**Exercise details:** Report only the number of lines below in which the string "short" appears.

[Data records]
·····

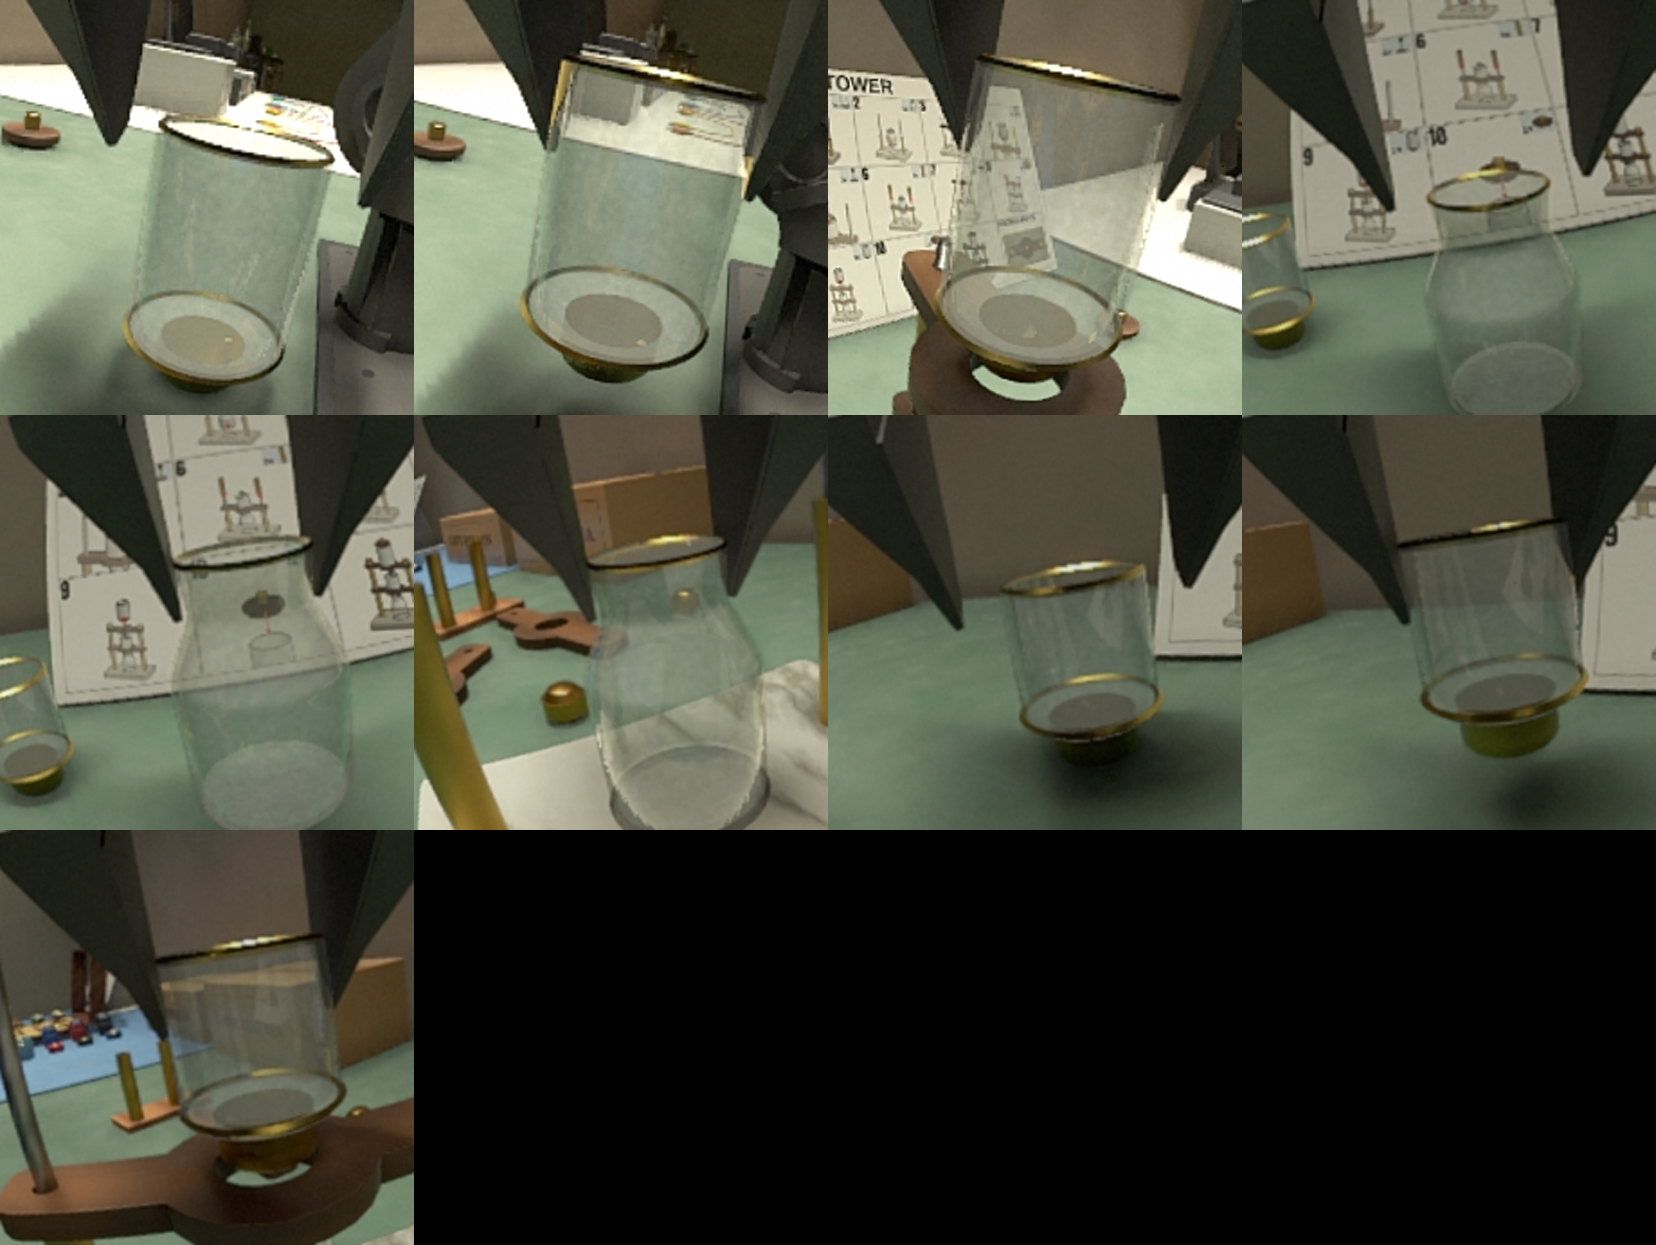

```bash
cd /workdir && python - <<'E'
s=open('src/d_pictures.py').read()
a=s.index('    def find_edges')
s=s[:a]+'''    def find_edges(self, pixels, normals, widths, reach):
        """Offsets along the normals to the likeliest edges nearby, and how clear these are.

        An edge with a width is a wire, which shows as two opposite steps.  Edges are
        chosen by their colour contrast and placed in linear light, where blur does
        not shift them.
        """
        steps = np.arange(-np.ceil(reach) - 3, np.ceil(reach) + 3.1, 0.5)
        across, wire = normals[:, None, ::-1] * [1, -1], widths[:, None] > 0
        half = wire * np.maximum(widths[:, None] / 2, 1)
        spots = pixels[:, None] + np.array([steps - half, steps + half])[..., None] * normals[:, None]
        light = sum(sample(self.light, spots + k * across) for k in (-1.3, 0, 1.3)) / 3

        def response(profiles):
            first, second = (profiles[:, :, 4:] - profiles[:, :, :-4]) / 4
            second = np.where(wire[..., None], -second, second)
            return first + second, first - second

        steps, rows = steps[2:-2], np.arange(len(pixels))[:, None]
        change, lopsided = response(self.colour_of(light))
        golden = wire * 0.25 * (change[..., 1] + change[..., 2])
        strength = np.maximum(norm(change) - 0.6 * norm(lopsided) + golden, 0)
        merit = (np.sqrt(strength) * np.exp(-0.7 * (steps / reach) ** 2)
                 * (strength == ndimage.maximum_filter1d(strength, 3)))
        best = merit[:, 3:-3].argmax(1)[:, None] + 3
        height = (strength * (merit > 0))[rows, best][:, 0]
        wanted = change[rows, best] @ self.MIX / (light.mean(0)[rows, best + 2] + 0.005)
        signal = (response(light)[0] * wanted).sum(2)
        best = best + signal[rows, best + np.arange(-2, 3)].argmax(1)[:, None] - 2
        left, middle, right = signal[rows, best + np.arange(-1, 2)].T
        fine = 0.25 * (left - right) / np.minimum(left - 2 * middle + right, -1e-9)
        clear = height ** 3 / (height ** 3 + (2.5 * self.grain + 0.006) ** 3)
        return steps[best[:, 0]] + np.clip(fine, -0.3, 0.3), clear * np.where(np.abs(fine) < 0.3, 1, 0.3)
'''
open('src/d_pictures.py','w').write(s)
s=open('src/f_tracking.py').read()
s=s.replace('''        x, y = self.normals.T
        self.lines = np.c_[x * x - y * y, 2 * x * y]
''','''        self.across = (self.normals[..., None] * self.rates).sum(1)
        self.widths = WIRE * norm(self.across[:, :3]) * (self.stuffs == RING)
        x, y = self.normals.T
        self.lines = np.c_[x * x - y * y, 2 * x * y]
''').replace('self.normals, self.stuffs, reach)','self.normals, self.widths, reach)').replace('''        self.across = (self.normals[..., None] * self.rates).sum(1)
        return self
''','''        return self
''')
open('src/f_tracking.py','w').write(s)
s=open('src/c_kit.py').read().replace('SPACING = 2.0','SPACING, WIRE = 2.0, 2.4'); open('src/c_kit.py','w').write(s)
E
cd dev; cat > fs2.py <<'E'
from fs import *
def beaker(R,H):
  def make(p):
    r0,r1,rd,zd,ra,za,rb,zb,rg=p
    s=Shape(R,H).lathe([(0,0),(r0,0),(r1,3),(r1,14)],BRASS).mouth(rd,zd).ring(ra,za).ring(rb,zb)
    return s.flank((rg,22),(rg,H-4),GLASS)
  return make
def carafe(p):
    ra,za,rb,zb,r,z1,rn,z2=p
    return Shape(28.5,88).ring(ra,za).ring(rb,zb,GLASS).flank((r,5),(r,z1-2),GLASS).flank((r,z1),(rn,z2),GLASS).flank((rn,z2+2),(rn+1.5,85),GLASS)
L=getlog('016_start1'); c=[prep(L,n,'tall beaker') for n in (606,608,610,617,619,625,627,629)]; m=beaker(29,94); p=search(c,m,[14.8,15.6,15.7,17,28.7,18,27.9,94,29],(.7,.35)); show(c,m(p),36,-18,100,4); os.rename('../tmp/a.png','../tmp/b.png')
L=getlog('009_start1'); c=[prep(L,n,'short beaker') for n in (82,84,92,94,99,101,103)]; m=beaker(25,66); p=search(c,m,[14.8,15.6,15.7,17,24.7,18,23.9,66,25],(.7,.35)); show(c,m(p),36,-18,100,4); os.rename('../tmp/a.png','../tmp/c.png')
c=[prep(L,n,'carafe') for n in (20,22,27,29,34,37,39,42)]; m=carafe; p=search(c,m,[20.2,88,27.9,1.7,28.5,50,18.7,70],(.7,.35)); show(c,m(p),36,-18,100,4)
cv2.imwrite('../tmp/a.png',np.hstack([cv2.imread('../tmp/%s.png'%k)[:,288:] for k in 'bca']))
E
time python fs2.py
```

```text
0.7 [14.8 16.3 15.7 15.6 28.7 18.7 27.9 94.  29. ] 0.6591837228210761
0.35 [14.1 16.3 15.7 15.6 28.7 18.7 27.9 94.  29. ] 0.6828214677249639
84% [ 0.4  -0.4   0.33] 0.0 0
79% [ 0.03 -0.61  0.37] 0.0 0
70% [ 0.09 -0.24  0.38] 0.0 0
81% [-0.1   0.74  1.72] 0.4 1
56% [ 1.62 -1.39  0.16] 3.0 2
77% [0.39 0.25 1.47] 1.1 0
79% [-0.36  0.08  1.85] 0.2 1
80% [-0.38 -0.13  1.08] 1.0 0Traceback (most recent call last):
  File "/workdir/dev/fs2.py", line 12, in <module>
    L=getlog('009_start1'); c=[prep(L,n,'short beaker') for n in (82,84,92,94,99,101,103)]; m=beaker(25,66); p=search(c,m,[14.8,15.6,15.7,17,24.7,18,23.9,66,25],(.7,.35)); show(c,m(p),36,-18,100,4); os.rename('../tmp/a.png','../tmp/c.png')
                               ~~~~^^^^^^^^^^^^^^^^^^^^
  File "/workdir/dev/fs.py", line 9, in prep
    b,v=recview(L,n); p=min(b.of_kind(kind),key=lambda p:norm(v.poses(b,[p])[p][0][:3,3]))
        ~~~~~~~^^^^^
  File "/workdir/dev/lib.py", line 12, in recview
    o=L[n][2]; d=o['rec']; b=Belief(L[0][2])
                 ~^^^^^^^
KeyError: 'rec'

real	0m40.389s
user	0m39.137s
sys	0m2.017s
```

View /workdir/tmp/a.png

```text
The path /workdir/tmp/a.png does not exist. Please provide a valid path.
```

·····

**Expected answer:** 2